Secondly, when the UK is a ‘third country,’ you will need to enter into the Standard Contractual Clauses (SCCs) with your contractual partners. The SCCs are a standard set of contractual clauses which been issued by the European Commission. The SCCs should be included in all of your agreements going forward or issued to all of your clients and suppliers as they are one of the easiest ways to ensure that you can receive EU personal data in the most compliant way, as entering into the SCCs fulfils the extra compliance obligations in the GDPR for third-country transfers, provided that they are properly completed. It is worth noting that the SCCs have not been updated by the European Commission since the pre-GDPR days, so it is important to keep monitoring compliance to check whether any changes will be made or a new version issued.
Thirdly, if you do have to appoint an EU-based representative as set out above at point 3, the GDPR states that this needs to be done in writing. This means you should ensure the appointment is done via a properly drafted contract which sets out the scope of the appointment, the key obligations and liabilities.
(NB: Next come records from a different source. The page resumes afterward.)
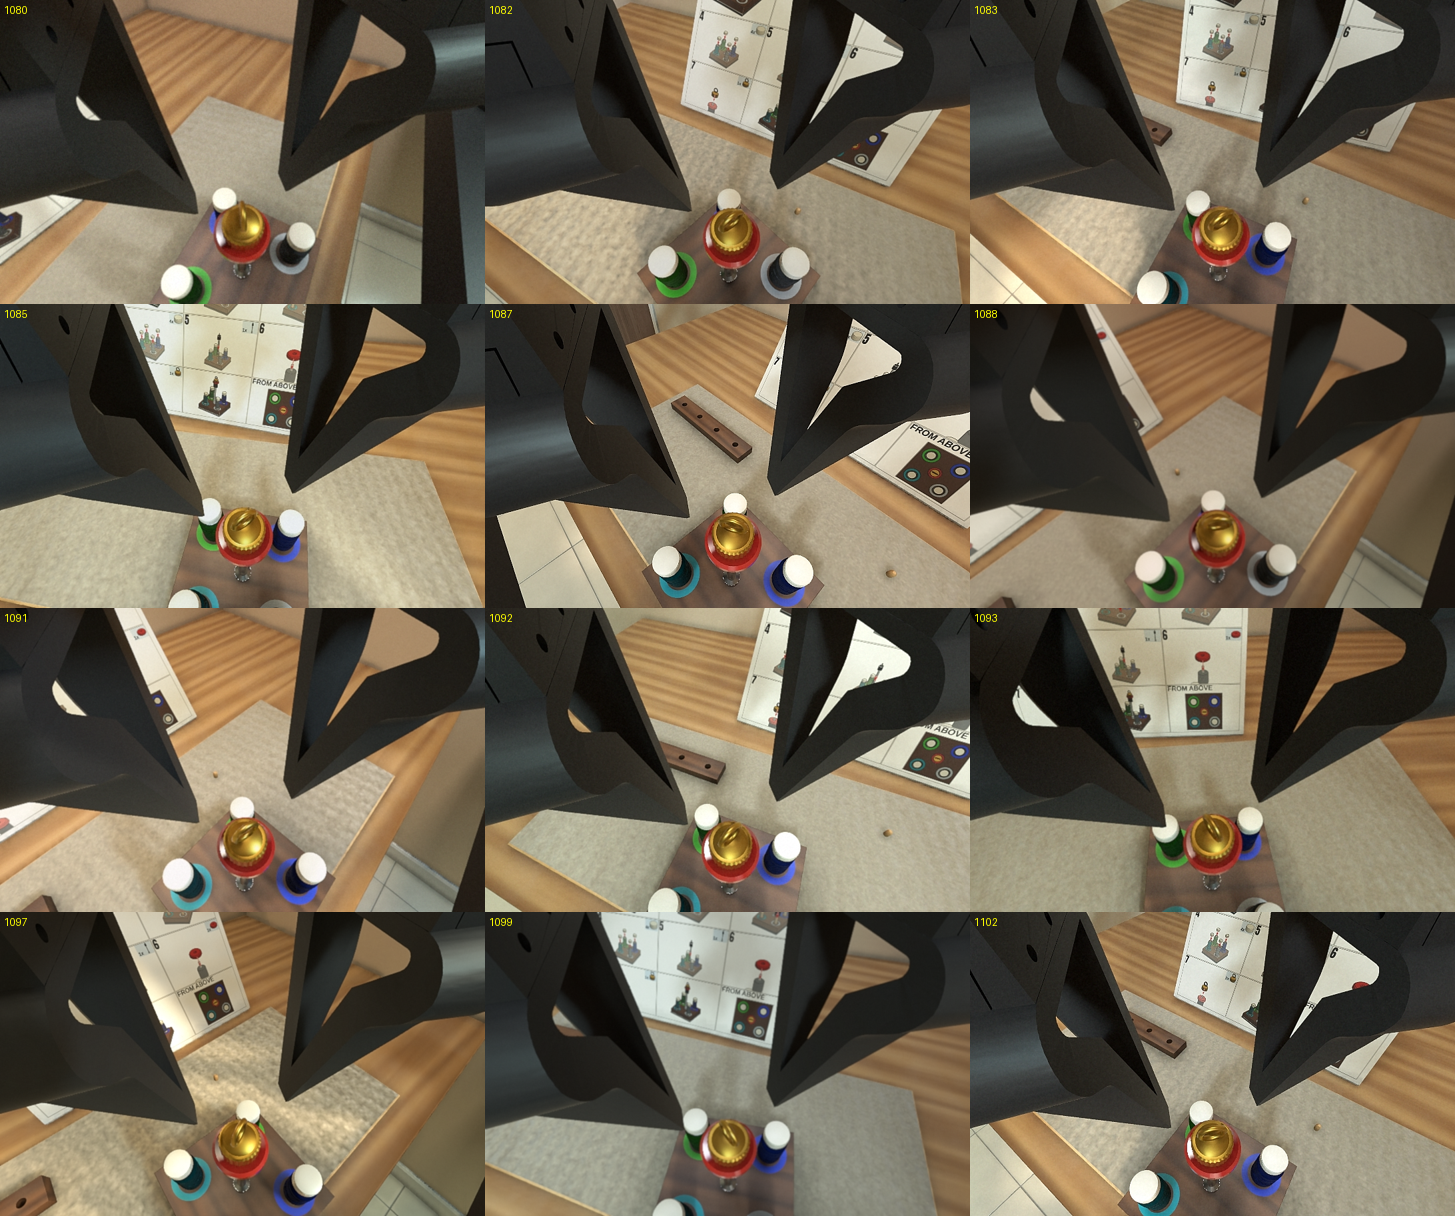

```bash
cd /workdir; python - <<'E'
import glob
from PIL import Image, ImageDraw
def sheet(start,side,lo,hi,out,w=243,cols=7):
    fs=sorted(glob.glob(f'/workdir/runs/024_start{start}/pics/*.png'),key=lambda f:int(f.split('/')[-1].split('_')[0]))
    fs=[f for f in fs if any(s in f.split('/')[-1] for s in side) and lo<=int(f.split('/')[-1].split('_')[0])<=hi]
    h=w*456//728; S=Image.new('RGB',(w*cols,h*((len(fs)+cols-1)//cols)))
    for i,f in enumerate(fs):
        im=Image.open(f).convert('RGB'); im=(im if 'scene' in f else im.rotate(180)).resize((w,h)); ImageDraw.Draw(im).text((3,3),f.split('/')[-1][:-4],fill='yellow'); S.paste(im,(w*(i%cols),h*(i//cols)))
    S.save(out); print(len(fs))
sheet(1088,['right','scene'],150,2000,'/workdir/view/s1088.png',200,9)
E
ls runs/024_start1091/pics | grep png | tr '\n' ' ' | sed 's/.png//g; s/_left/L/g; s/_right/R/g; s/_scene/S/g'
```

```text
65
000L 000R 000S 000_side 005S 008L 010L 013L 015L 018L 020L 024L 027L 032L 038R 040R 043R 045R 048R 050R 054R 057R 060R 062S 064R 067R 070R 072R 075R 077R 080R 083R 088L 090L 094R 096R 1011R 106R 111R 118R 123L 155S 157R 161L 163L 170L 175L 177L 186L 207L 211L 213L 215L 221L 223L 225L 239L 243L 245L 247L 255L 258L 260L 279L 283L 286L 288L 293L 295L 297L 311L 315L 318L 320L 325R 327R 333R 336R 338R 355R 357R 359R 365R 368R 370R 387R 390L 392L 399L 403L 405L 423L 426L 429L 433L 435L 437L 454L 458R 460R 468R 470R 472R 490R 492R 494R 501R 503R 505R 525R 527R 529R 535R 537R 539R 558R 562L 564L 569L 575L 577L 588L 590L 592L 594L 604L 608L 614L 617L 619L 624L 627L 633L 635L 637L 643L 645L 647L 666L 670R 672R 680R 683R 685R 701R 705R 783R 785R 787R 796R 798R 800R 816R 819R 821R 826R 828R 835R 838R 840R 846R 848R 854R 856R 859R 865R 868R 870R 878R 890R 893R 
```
Finally, you should conduct a general overview of the data protection clauses in all of your contracts to make sure that they are up-to-date with the UK’s post-Brexit status as a ‘third country’ and to double-check that that there are no inconsistencies with your DPAs or any of the processing information you have included in the SCCs.
5. Keep an eye on the latest developments
There is much uncertainty generally with Brexit and it seems that we are getting new information every day. The overall position regarding the UK and GDPR will depend on whether the UK leaves the EU with a deal or not, and if so, what the terms of that deal and any transitional arrangements are.
This piece can only therefore set out the current best-practice, to assist you in making sure that you are as ready as possible for when the small print is settled. So I urge you to keep an eye on developments so that you can update your practices swiftly, with confidence and in accordance with any new guidance. There are fairly pain-free ways to do this, such as by checking out our own website’s ‘insights’ or ‘blog’ pages, but pace yourself because the days, negotiations and wrangling between now and the milestone dates, whether it’s June 1st or October 31st, could be anything but!